In honor of Mother's Day, the website Whats the T.com? recently posted stories of Black gay men coming out to their mothers. Today I am going to share my story.
I knew I was gay in Kindergarten. I was too young to understand it or even have a name for it but I knew I liked boys better than girls. I struggled with my sexuality for a long time. Religion played a major role in my lack of personal acceptance. Despite all my natural yearnings, I was constantly told that it was unnatural and ungodly. I remember crying during my pubescent years because I thought something was wrong with me and God wouldn't fix it.
In high school, I knew that everyone around me knew I was a big homo but I still tried to date girls as if I was throwing people off-track. During those times, I was embarrassed in gym class because I had all these hormones and feelings happening and no one to talk to about them. At least no one that understood. My church's idea was to pray and lay hands. After the prayers, I would wipe the olive oil cross off my forehead and fantasize about Blair Underwood in Krush Groove.
My college years were more of the same except I was in a long term relationship with a girl. A great girl but still...a girl. She and I were a great couple but I knew that we really didn't have a future because I still fantasized about men. I wanted to commit to her but in the back of my head I kept thinking "I'm going to hurt this woman emotionally one day." Finally, I broke up with her and began the process of dealing with who I really am.
One of the first major steps was moving away from home which consequently meant moving away from my church (a major influence and source of joy and pain for me). My college was in my hometown of Peoria, IL. School, family and church were intertwined.
I was fortunate to go immediately from undergrad to grad school. My first week in DeKalb at Northern Illinois University I was approached by a fellow grad student. He told me, on that beautiful fall day, that he was gay and he thought I was hot. That was the first time I had ever had an open exchange about gay sexuality and dating that didn't involve church/family guilt. He and I started openly dating. I was 21.
Everyone in DeKalb knew me as a gay man but the subject had never been breached with my family. It was liberating. I was a different person but the same person but different but the same (you get the idea, I hope).
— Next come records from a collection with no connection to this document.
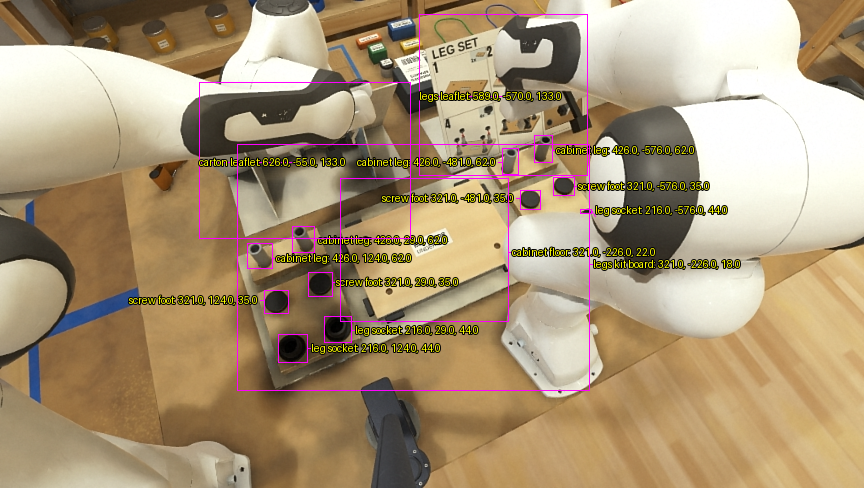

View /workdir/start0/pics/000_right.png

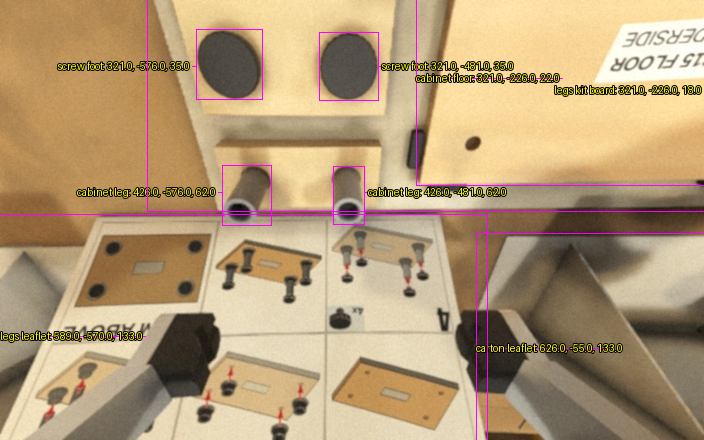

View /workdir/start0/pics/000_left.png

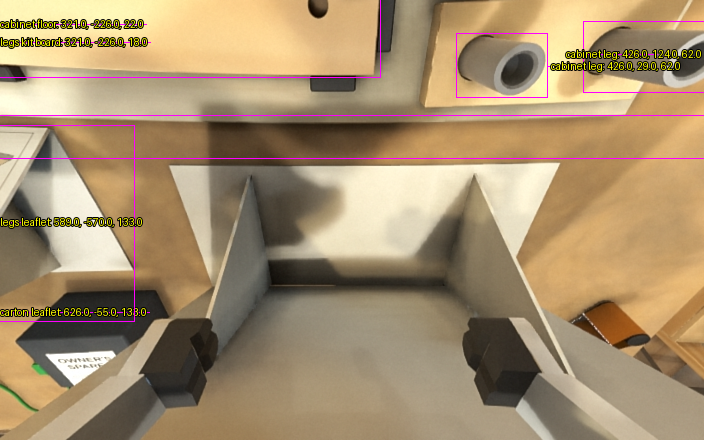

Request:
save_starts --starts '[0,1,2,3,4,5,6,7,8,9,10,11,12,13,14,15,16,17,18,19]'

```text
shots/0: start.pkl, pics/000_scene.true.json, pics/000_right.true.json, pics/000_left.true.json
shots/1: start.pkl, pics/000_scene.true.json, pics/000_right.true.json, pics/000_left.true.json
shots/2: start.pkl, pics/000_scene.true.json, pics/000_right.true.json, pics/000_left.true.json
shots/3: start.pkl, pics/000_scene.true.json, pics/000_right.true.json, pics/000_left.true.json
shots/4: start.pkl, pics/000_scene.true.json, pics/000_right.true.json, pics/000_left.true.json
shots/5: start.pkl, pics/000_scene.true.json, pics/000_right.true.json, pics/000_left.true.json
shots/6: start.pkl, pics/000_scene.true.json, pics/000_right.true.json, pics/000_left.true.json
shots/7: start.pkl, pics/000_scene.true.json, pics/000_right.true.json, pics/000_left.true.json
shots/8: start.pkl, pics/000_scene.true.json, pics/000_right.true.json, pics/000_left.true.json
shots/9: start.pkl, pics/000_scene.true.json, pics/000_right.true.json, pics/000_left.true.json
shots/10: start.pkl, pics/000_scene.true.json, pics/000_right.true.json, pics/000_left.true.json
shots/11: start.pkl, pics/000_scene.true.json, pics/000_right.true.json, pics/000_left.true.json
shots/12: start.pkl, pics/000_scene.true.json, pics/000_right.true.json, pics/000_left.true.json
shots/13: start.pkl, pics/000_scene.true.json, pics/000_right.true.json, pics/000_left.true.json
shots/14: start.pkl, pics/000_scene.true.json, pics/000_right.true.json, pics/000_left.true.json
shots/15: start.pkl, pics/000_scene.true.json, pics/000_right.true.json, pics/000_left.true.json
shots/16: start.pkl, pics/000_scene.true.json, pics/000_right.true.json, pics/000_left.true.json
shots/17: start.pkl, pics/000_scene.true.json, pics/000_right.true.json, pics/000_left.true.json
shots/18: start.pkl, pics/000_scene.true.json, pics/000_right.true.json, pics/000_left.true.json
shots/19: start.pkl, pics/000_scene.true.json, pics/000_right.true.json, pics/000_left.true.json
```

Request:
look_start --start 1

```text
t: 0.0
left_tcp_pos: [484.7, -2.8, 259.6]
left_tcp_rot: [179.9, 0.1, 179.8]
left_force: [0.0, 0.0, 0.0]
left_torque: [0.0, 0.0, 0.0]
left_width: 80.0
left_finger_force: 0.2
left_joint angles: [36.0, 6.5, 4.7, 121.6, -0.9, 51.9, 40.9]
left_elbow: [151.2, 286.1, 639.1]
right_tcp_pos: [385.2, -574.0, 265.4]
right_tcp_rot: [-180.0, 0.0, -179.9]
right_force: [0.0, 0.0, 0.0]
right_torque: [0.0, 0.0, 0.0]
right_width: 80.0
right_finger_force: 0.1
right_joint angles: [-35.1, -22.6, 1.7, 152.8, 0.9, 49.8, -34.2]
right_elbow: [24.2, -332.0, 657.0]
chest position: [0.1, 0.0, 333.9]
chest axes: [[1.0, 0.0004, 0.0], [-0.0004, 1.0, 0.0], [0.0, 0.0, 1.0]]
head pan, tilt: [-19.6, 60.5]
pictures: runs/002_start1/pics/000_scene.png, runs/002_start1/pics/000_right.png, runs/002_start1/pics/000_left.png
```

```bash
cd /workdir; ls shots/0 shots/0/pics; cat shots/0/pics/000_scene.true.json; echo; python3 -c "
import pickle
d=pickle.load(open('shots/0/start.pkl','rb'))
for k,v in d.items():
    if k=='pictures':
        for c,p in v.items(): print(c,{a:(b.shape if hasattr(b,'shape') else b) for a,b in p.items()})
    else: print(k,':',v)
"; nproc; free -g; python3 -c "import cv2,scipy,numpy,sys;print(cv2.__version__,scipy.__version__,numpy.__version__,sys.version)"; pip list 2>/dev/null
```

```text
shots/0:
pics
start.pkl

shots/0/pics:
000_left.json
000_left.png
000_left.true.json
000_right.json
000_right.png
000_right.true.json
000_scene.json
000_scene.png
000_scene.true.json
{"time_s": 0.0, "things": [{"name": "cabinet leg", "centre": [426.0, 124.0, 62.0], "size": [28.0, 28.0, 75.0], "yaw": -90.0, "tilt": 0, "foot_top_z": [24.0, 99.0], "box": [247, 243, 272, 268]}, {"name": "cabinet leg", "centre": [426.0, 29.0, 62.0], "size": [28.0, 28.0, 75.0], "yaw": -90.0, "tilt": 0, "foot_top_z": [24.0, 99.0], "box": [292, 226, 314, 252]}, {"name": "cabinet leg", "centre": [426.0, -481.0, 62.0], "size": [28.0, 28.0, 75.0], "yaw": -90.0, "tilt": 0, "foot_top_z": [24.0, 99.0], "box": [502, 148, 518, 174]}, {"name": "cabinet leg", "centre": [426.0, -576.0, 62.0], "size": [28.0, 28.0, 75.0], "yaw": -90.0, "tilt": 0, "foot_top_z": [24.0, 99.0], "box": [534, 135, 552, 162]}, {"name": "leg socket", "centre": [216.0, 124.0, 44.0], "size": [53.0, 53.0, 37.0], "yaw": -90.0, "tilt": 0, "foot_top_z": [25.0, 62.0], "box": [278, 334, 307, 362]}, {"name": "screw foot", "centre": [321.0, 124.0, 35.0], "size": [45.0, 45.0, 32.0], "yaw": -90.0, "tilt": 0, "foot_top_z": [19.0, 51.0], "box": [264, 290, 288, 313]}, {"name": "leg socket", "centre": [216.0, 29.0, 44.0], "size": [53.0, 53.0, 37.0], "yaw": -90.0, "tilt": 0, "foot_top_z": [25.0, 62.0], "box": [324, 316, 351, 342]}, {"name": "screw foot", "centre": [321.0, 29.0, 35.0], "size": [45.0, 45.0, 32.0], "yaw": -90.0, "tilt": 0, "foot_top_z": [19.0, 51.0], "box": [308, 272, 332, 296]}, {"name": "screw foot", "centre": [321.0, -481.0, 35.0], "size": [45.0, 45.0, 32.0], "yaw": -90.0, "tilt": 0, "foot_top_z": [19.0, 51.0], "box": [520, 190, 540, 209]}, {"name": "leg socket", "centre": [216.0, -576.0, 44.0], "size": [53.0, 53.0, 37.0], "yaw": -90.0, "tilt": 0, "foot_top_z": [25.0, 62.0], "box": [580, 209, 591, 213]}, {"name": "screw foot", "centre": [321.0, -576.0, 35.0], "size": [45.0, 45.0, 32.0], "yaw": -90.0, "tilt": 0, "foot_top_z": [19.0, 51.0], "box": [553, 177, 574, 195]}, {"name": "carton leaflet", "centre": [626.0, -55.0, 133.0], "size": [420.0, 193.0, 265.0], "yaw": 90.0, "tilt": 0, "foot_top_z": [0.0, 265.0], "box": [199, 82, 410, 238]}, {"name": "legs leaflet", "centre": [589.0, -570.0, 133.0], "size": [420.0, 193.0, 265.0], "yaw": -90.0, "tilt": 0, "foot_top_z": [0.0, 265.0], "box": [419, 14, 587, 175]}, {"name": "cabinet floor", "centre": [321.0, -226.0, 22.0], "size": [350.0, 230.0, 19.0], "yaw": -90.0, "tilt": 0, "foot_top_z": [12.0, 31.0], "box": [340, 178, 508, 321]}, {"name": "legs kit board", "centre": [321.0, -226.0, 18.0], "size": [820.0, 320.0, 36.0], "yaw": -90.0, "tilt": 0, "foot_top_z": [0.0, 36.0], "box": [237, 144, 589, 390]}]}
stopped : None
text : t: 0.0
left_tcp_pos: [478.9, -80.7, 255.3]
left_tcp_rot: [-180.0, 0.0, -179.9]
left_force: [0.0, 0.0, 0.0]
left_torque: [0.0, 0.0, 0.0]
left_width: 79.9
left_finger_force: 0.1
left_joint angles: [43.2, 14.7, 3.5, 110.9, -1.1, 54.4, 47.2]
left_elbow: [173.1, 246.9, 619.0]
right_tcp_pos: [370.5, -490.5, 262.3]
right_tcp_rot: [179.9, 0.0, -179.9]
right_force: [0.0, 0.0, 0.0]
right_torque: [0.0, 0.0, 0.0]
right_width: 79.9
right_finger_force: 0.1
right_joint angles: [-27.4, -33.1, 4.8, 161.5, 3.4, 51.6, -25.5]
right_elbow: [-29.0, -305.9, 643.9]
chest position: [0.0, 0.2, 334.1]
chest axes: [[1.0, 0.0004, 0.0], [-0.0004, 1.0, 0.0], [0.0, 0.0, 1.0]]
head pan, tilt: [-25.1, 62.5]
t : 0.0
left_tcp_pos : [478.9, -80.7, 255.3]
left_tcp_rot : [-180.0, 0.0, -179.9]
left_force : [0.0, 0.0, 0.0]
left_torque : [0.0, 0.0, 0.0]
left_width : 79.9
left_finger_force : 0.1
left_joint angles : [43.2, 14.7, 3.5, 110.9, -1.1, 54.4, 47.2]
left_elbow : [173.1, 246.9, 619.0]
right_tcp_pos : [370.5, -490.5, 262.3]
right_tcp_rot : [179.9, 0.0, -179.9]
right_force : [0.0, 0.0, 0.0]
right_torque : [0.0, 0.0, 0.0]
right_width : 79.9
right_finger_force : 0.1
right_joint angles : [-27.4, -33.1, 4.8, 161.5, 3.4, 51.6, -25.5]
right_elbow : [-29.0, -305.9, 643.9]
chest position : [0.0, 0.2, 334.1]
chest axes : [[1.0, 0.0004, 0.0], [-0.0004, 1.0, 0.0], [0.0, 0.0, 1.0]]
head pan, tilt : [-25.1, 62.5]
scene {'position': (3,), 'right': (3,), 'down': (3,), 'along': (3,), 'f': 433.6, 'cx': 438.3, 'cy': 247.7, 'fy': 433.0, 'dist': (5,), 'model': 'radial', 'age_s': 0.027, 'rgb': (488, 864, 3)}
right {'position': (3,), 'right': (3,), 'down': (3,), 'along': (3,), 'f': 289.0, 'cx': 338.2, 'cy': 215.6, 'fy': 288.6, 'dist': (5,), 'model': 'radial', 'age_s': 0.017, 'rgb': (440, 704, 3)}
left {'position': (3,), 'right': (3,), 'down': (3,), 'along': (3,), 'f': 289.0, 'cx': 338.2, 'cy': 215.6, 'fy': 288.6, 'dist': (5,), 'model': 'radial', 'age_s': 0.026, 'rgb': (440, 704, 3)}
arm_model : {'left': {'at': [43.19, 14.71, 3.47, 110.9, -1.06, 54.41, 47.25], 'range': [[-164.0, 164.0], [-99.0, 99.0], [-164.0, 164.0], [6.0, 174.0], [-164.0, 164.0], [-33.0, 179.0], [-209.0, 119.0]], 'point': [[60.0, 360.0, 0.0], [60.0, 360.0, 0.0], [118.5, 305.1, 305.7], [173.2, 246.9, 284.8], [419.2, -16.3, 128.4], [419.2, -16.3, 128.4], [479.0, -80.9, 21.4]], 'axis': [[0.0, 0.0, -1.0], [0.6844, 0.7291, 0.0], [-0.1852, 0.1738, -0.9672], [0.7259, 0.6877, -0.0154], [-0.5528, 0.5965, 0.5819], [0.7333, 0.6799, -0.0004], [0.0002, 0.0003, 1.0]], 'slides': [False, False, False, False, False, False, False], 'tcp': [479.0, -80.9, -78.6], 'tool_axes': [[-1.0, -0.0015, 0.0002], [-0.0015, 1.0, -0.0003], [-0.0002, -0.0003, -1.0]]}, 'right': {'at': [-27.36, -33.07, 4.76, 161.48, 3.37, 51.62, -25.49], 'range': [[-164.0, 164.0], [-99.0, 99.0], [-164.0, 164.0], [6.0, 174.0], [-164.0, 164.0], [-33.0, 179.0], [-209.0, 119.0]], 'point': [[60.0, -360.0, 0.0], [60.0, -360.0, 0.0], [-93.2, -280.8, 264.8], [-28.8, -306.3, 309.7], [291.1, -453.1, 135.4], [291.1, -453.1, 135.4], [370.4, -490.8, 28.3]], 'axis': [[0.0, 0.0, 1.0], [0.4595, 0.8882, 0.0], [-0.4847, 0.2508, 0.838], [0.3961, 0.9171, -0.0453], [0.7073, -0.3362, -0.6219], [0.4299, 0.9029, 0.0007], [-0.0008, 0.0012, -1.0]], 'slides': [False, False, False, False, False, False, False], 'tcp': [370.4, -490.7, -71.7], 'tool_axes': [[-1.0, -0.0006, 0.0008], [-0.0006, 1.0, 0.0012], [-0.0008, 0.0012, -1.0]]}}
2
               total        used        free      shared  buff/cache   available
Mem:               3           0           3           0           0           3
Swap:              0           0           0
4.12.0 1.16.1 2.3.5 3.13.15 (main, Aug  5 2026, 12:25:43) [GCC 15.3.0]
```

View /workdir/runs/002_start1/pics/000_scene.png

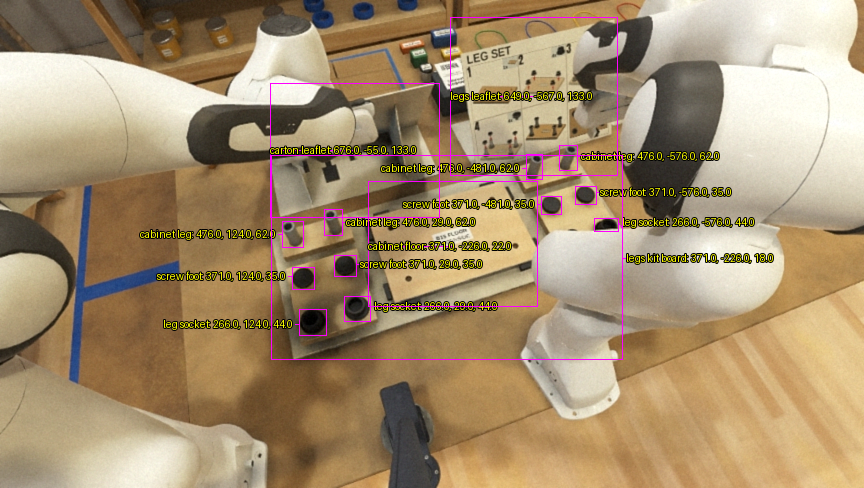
I became ill with the flu just after my birthday in November but before the holiday break in December. My boyfriend, Michael, called his mother (a nurse) to ask her what he should do to take care of me. That was the sweetest thing anyone I dated had ever done for me. I remember thinking that if the shoe was on the other foot I couldn't just call my mother up and say, "My boyfriend is sick. What should I do?" It saddened me. I decided to change that.
When the holiday break happened I picked my younger sister, at the time a student at Michigan State University, up from Union Station in Chicago. It was Dec 23rd and during the 2 1/2 hour drive we listened to music and made small talk about school and being away from home. Suddenly, I asked her if she thought I was weird. "No," she said but she mentioned that she thought I was confused about my sexuality. There it was. The thing I was most afraid to address and a family member was actually talking openly to me about it. I told her that I wasn't confused and I told her about Michael, my boyfriend. I decided to myself to come out to Mom as a gift to myself.
I was determined that Christmas to come out to Mom. I waited through Christmas Eve and Christmas Day playing the role I had played my whole life of closeted son. My mother had to work on Dec 26th, the day I chose to go back to DeKalb. I hatched a plan. I would ask her to come home for lunch so I could see her before I took off. It was sort of hit and run but I figured if the talk didn't go so well, at least I would be leaving town.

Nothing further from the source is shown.